The entire reason that “a good day” is fodder for a blog post has something to do with the topic of this article I read this morning: “It’s OK to Feel OK Right Now.”
“How could I be doing well while the people I care for suffer? How dare I? And is it right to feel good during such a horrific time?”
There is a certain survivor’s guilt that arises: I have a stable job, I can pay my bills, I have my best friend to shelter-in-place with. My little life is fine while the world burns.
On the opposite side of the same coin from survivor’s guilt, is a guilt over feeling like I’m not being grateful enough.
So not only am I not grateful enough, I also feel guilty over having a life to be grateful for.
If I’m “supposed to be” suffering, and I’m not, then that’s something to feel guilty over.
If I’m “supposed to be” grateful, and I’m not, then that’s something to feel guilty over.
If I’m “supposed to be” stressed and wound up, and I’m not , then that’s something to feel guilty over.
If I’m “supposed to be” relaxed and enjoying the lack of structure, and I’m not, then that’s something to feel guilty over.
The mind reels.
The way I like to think about it, isn’t about my suffering or lack thereof. It’s that collectively, there is a sharing of the suffering that allows humanity to survive.
Like we’re all tasked with carrying a heavy load. Sometimes, I am among those lifting the heaviest burden. Grieving my father’s death, for example. The weight bears down and I feel like I almost cannot go on. And yet, I look around at those near me, also suffering with me—not just my family who share my grief, but anyone who has lost someone they loved—and I gain the strength to put one foot in front of the other.

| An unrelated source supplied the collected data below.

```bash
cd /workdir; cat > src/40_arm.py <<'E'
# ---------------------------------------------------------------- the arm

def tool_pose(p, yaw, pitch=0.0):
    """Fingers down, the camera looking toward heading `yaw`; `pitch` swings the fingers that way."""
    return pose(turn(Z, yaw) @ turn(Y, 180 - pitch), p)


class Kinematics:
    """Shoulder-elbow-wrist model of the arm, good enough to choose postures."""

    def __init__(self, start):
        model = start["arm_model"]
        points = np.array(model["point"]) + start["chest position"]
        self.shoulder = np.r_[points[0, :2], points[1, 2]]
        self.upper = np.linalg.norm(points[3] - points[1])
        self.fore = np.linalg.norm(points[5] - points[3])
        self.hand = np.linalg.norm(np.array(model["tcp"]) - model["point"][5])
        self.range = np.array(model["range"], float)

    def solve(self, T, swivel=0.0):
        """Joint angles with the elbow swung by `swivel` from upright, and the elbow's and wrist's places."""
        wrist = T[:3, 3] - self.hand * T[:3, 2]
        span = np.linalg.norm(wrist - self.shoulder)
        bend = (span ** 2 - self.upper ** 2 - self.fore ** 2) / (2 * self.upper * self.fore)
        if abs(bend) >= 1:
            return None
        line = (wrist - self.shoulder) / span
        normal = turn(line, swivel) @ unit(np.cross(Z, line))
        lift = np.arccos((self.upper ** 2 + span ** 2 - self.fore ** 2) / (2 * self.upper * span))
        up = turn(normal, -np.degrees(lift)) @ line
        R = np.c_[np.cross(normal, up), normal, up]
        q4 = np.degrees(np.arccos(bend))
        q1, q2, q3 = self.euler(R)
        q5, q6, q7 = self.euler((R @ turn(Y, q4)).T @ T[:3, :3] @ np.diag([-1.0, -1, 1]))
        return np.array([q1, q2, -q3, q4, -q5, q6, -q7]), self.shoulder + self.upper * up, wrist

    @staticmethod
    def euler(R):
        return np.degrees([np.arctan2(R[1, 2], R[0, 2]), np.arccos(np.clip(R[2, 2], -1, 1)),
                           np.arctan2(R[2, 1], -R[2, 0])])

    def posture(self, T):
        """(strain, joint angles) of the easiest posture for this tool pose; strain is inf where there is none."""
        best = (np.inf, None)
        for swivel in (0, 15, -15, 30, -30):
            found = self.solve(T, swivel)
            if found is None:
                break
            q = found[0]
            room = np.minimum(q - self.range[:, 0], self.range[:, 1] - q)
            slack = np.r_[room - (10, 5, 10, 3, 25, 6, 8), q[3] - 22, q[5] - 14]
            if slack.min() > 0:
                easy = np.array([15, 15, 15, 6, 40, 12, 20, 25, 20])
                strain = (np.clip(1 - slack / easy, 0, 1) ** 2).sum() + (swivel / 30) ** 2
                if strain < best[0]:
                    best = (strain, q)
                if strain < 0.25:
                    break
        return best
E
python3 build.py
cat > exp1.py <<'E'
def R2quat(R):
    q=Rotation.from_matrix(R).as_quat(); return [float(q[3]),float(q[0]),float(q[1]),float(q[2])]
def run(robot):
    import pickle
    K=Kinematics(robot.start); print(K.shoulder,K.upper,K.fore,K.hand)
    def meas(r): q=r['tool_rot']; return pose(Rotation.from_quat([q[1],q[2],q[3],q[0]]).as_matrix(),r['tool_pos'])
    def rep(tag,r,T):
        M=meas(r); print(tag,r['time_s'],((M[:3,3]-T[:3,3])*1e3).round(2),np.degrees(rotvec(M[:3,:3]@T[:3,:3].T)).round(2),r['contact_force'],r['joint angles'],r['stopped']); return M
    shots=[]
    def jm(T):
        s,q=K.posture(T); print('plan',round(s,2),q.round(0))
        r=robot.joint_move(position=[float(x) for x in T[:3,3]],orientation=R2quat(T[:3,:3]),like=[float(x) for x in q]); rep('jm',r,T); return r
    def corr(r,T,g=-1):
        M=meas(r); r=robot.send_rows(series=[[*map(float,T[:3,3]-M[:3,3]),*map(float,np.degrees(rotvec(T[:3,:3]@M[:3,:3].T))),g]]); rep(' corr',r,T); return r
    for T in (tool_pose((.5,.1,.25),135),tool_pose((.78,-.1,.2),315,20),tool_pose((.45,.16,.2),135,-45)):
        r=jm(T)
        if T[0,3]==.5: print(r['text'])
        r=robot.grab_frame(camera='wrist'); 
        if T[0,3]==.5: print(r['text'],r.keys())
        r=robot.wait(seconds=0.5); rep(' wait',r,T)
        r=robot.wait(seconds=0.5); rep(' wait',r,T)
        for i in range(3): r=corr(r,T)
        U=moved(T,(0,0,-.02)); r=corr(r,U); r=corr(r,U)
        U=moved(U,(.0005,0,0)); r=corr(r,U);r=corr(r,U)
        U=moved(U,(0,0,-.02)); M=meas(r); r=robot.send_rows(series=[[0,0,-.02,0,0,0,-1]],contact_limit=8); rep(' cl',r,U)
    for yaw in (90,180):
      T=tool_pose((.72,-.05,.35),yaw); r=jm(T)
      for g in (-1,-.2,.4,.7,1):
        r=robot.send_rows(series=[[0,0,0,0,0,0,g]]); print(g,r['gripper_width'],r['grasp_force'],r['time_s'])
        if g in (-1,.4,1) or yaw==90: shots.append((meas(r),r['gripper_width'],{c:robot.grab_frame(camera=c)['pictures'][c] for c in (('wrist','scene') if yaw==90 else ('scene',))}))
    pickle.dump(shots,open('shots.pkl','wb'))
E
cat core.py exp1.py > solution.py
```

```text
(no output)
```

And then, I get jostled to the edge of the load. My hands still reach to lift it, but it is easier, and I can breathe the air of the outside world, I can see the passing landscape and I marvel at the crowds of people cheering us on, the crowds in front smoothing the road in front of us, the crowds bringing water and food to those doing the lifting.
And then sometimes, I release my load and join the supporting crowds, those whose work may be less physically and emotionally taxing but is essential to the group as a whole. I can look at those carrying the weight and appreciate how hard it is, to appreciate how much those who suffer under the weight need me not to join them but to support them, and to be grateful that I’m in a position to lift my voice in song to help them with their load.